Where does the brain record emotions?

A new study maps complex affective states to just 3 centimeters (cm) in size within one brain area.

A new study is using functional MRI data to identify areas of the brain where emotions are coded.
A new study is using functional MRI data to identify areas of the brain where emotions are coded.

An innovative new study has unveiled a small area of 3 cm inside the brain where emotions are recorded.

The study examined the correlation of data from two experiments which measured participant responses to the same film.

The first experiment collected self-reported emotional responses to every scene in the film.

The second collected data from a brain imaging study that was measuring activated regions within participants ‘ cortices while watching the film.

Molecular Mind Laboratory (MoMiLab) researchers at the IMT School for Advanced Studies Lucca, Italy, were working on the new study.

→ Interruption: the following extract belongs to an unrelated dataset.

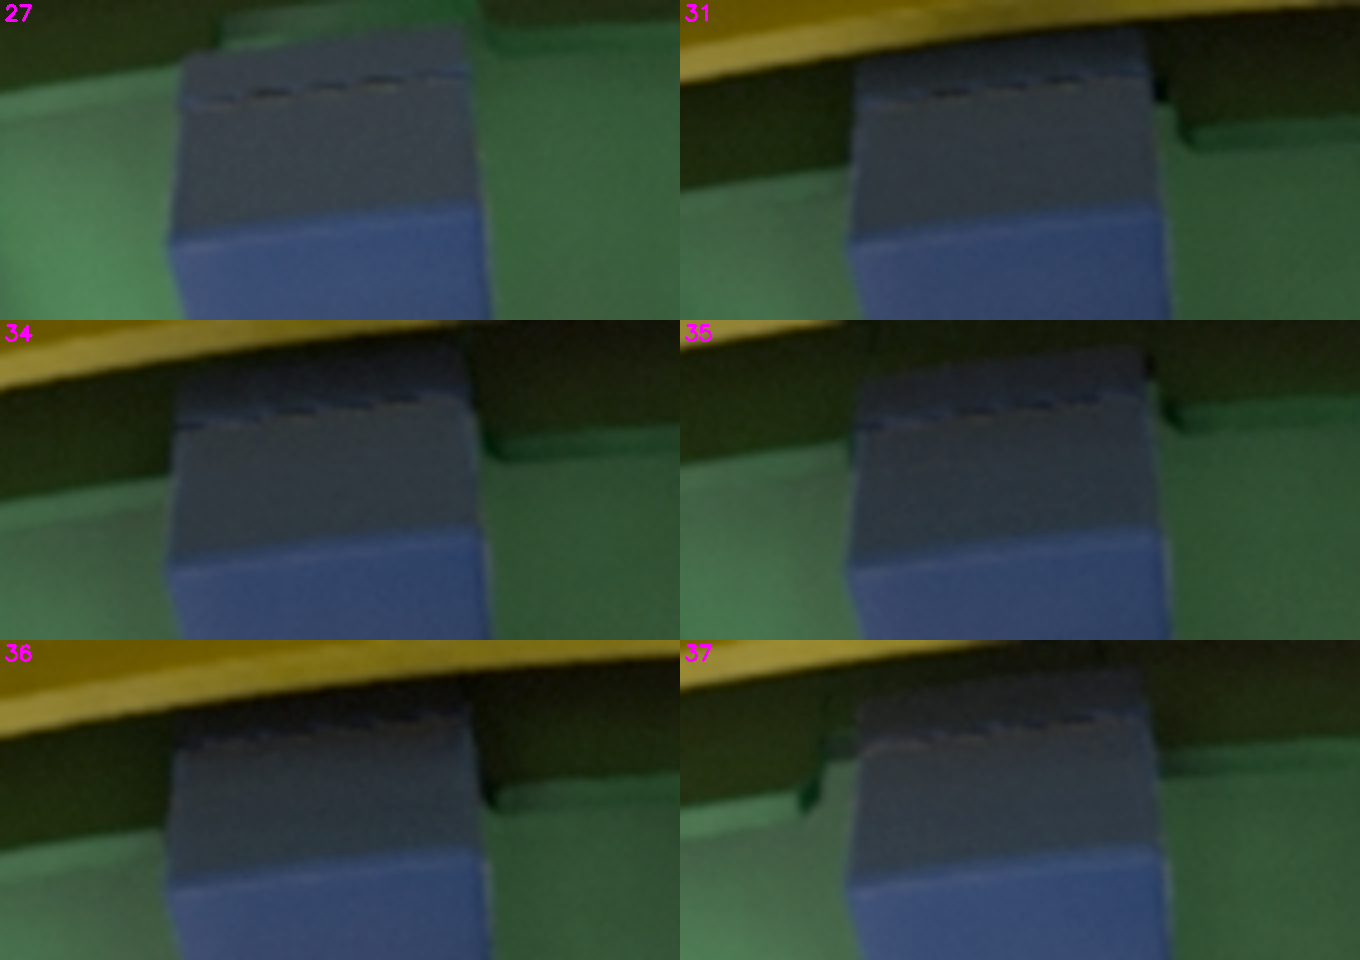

They combined the functional MRI (fMRI) data collected during a study at Otto von Guericke University Magdeburg in Germany with data from a behavioral study they performed at IMT at MoMiLab.

The ultimate goal of their research, now published in the journal Nature, was to map and locate cortical regions in which emotions are encoded. Some research efforts were led by doctoral candidates Giada Lettieri and Giacomo Handjaras.

Acting out emotions we see on screen

To evoke an array of emotions from the study participants, MoMiLab’s team showed them a movie that was popular for its emotional storyline.

The authors of the study explain that experiencing others ‘ emotions, even those of actors, may cause us to respond with the same emotions or similar ones. They’re saying:

“To understand our own emotions, as well as those of others, is crucial for human social interactions. Also, witnessing facts and events of others’ life sometimes prompts inner reactions related to the beliefs, intentions, and desires of actors.”

Matching emotions with brain activity

For the study, the researchers gathered emotional reactions from scene to scene that the participants had during the film.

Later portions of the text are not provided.